Итак, началась война, но Детмару до нее не было дела. Помышлял он только о своем назначении. И отправился к императору за обещанной инвеститурой. Путь его лежал к Баварской земле, ибо император в то время, по слухам, находился в Пфальце, и чтобы встретиться с ним, пришлось Детмару проезжать через неспокойные владения герцога Генриха Баварского.

Вот осталась позади Чешская земля, и караван ступил на землю Баварии; тут увидел Детмар, что дело заваривается серьезное. Стали попадаться ему навстречу воины, рабы, носильщики, повозки, стада, женщины, шайки разудалых молодцов. В городах, мимо которых проезжал епископ, царило небывалое оживление. Как-то остановил он свой караван перед каким-то укрепленным городом, пораженный зрелищем обезумевшей толпы, которая давилась, стремясь поскорее войти в ворота города, такие узкие, что в них не разъехаться и двум мулам.

Детмар был человек миролюбивый, его ученая, благочестивая мысль постоянно пребывала в движении.

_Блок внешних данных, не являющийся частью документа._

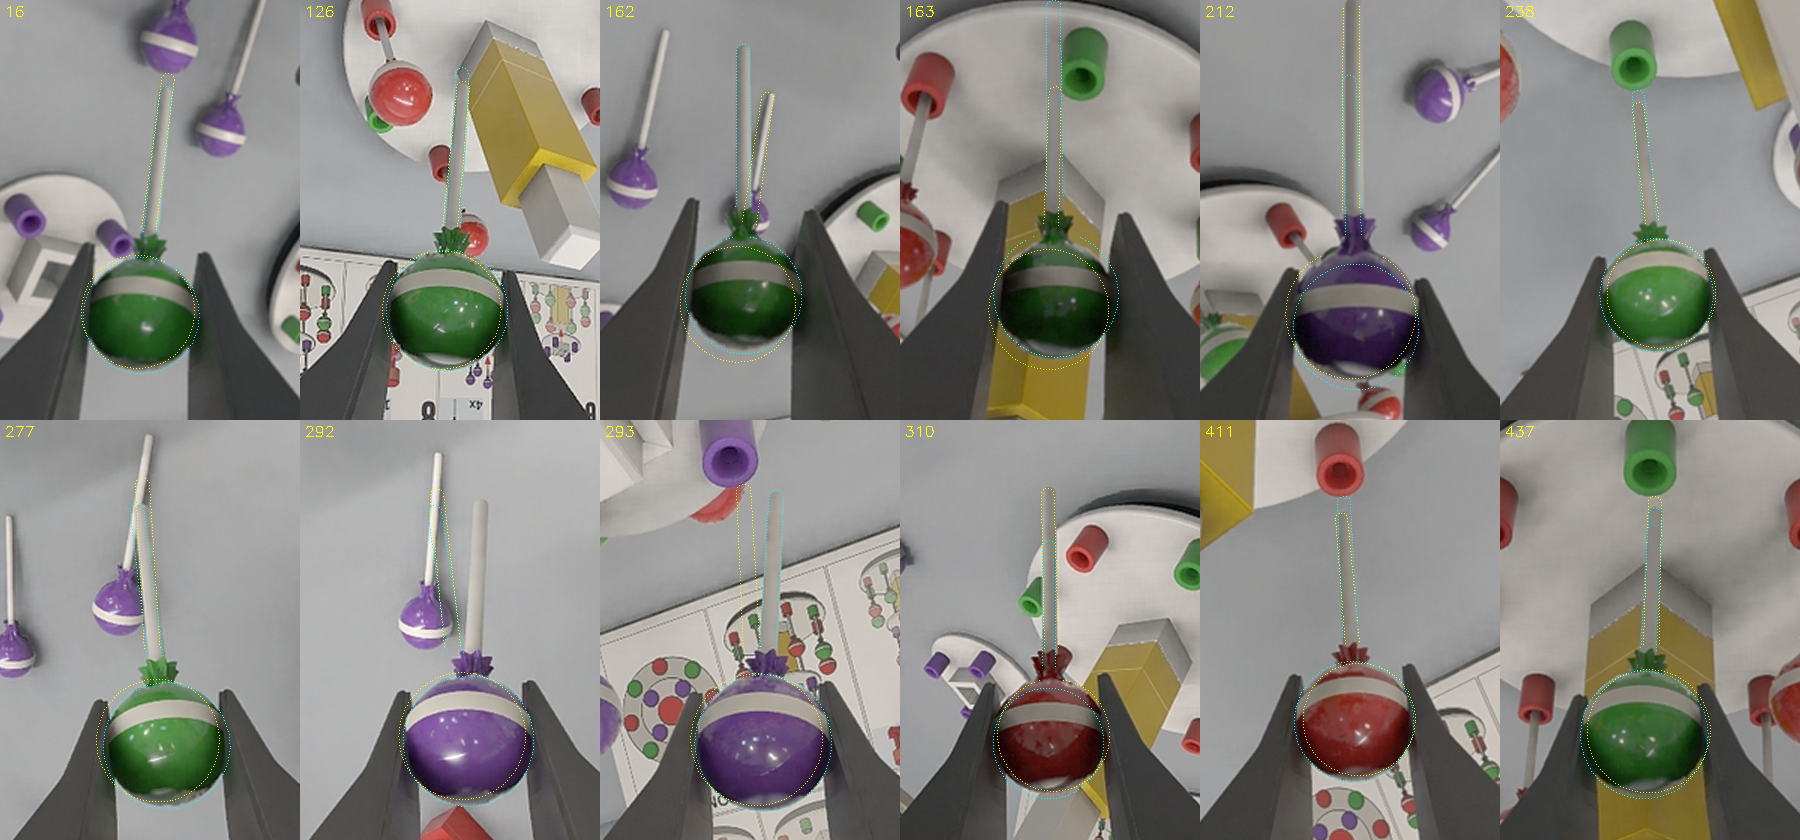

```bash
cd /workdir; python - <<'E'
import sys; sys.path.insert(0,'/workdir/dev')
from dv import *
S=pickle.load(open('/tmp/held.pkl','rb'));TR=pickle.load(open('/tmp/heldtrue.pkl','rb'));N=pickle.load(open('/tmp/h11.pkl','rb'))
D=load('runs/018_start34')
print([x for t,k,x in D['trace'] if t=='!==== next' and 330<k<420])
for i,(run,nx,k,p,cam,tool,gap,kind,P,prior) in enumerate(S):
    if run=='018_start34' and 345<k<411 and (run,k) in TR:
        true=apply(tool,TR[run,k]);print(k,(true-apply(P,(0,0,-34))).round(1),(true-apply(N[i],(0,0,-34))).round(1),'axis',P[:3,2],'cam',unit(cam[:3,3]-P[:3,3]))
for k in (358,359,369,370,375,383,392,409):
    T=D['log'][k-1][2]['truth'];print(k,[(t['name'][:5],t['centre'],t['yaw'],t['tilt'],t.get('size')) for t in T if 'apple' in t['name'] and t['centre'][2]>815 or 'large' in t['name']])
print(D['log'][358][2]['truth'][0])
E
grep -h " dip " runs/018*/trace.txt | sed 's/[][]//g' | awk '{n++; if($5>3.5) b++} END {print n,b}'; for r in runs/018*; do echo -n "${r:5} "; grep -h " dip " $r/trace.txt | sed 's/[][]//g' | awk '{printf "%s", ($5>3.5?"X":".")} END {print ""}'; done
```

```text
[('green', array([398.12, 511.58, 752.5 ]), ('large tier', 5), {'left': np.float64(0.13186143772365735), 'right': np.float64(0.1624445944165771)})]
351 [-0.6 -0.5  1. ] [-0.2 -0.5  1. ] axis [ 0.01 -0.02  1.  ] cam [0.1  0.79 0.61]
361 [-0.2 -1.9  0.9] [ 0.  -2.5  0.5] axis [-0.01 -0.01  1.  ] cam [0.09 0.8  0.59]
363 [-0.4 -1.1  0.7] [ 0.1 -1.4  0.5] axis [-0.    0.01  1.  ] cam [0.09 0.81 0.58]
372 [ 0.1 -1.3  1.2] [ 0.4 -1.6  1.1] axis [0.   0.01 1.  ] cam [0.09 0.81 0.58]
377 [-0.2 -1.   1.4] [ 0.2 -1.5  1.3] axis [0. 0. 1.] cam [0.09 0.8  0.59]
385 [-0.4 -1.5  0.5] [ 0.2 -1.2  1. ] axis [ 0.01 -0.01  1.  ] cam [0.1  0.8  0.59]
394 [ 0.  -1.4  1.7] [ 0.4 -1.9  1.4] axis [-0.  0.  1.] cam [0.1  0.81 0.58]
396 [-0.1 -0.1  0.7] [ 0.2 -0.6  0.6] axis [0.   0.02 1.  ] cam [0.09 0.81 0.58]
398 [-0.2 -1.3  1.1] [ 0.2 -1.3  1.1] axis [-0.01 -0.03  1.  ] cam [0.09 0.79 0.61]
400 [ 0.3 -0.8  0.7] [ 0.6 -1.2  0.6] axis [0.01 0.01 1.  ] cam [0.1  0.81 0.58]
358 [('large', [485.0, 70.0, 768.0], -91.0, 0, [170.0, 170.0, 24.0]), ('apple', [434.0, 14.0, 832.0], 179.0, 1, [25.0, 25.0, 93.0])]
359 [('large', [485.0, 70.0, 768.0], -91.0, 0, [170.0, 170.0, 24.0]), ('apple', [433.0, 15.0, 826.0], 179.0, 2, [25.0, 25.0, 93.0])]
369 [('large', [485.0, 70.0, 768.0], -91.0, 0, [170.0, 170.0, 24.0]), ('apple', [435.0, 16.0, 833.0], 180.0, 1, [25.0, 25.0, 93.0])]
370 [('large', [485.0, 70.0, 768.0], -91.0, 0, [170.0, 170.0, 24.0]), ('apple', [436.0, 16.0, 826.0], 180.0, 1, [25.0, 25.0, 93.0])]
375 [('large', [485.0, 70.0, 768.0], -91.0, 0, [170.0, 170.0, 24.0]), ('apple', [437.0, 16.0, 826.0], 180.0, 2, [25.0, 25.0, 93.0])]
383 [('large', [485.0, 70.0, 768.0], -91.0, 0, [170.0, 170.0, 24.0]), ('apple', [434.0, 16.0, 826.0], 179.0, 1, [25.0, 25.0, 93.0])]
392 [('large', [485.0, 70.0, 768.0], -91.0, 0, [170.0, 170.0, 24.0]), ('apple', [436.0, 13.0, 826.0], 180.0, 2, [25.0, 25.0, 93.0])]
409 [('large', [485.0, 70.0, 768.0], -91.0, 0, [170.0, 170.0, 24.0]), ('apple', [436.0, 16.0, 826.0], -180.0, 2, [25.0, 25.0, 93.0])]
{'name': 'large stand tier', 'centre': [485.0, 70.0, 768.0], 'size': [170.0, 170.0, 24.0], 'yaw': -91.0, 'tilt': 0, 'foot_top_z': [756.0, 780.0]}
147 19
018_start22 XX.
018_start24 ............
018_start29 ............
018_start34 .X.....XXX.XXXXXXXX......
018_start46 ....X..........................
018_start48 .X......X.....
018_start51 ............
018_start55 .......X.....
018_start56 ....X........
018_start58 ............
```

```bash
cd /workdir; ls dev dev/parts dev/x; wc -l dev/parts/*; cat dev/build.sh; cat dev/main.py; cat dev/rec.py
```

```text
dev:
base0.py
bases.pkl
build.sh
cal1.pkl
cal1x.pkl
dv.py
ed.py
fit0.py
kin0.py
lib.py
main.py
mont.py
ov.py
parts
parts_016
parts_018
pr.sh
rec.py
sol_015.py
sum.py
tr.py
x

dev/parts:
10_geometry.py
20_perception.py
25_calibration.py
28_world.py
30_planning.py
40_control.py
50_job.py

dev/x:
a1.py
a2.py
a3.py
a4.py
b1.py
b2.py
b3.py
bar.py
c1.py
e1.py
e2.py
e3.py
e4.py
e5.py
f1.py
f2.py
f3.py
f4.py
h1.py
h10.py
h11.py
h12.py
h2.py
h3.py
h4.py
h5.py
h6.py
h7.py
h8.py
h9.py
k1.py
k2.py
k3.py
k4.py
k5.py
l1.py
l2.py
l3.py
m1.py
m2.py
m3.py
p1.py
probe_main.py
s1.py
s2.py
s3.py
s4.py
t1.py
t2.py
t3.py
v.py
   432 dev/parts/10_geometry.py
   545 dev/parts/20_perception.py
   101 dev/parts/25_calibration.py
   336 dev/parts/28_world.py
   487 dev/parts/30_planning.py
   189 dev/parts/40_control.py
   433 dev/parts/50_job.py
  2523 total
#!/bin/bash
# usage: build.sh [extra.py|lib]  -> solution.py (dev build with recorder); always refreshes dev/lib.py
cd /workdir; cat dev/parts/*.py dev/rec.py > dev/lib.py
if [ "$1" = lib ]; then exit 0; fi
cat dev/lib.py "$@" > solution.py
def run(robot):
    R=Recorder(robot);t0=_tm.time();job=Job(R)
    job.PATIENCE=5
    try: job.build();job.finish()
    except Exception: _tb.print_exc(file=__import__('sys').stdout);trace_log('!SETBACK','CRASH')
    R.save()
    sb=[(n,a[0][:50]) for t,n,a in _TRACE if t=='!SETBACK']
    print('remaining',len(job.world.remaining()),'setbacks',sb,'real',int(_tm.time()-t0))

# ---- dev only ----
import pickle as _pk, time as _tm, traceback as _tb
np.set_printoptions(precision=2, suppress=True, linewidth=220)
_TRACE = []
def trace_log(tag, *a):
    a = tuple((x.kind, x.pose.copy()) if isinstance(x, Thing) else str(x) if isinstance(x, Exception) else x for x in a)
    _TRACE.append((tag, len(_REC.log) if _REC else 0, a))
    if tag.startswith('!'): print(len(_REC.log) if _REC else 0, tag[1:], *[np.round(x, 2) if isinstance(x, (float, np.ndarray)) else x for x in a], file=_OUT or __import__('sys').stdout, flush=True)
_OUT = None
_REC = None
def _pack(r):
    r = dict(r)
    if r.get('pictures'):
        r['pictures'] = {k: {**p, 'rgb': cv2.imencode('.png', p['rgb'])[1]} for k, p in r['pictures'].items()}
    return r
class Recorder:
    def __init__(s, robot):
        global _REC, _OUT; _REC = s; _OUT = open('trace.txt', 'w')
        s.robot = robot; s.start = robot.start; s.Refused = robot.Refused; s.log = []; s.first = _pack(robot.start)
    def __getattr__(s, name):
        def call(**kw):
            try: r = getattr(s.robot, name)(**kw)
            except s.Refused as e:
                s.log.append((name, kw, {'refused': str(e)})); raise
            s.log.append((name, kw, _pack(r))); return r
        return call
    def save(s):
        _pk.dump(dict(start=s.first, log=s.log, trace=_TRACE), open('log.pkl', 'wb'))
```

Вплоть до этой поездки он проводил время в переписывании Священных текстов или в размышлениях о Божественных тайнах. Пальцы его правой руки, стоял ли он за своим аналоем или расхаживал по комнате, вечно были сложены щепотью, как бы сжимая перо, а голова опущена под бременем ученых знаний или смирения. Одним словом, осанка у него была как у писаря. На воина он никак не походил. Его набожная душа ужасалась войны, и неприятно ему было видеть бедняг, обезумевших до того, что готовы были погибнуть в давке у ворот. Отвернулся он от недостойного зрелища и стал молиться, чтобы Бог принял души тех, кто будет задавлен.

Кончив молитвы, поспешил Детмар от этого тесного места к широкой дороге. И продолжал путь через луга и рощицы, пока не наткнулся на кучку оружных людей: они выскочили внезапно, хотя шум, производимый ими, слышался уже издали. Уловив этот шум, епископ приказал своим людям убраться с дороги, а сам, словно по чьей-то чужой воле оставшись на месте, смотрел на приближавшихся. Вот вынырнули из облака пыли копья, затем коровьи рога, потом стали различимы корзины с кормом для скота, бурдюки, перевязанные свяслом, — и наконец люди, нагруженные щитами или предметами, годными как для кухонных дел, так и для битвы.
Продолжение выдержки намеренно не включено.